Hartmann was promoted to lieutenant-general in 1861 and given command of the garrison at Würzburg. During the Austro-Prussian War Bavaria joined the Austrian side and Hartmann commanded the 4th Royal Bavarian Division in engagements against the Prussians at Rossdorf and Hettstadt. After the defeat of Austria and its allies, Hartmann was retained in his command. In January 1869 Hartmann was promoted to General der Infanterie.

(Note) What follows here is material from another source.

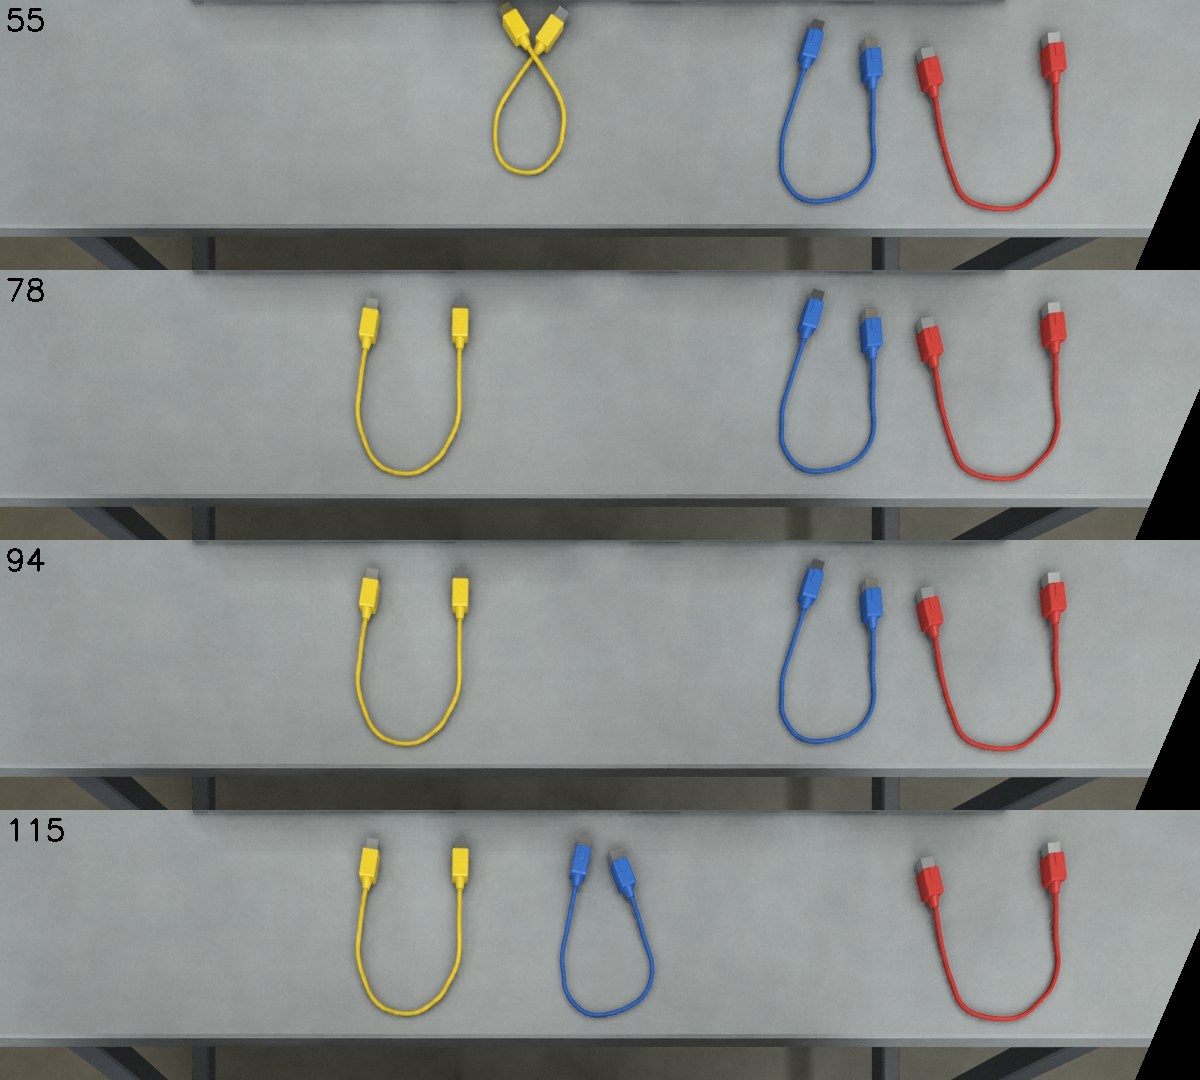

When the Franco-Prussian War broke out, Bavaria fought on the side of its erstwhile enemy Prussia. Hartmann was given command of the II. Bavarian Army Corps, which was together with its sister Corps - I. Bavarian Army Corps under von der Tann - part of the III Army, led by the Crown Prince of Prussia. Hartmann lead the II Corps in the battles of Wissembourg, Wörth and Sedan. When the German armies neared Paris he fought in engagements at Corbeil, Bourg-la-Reine, Petit-Bicètre and Moulin de la Tour. On 19 September 1870 Hartmann defeated General Ducrot in an engagement at Sceaux.

In July 1871 he was further ennobled a Freiherr. After the end of the war he kept command of his corps until his death.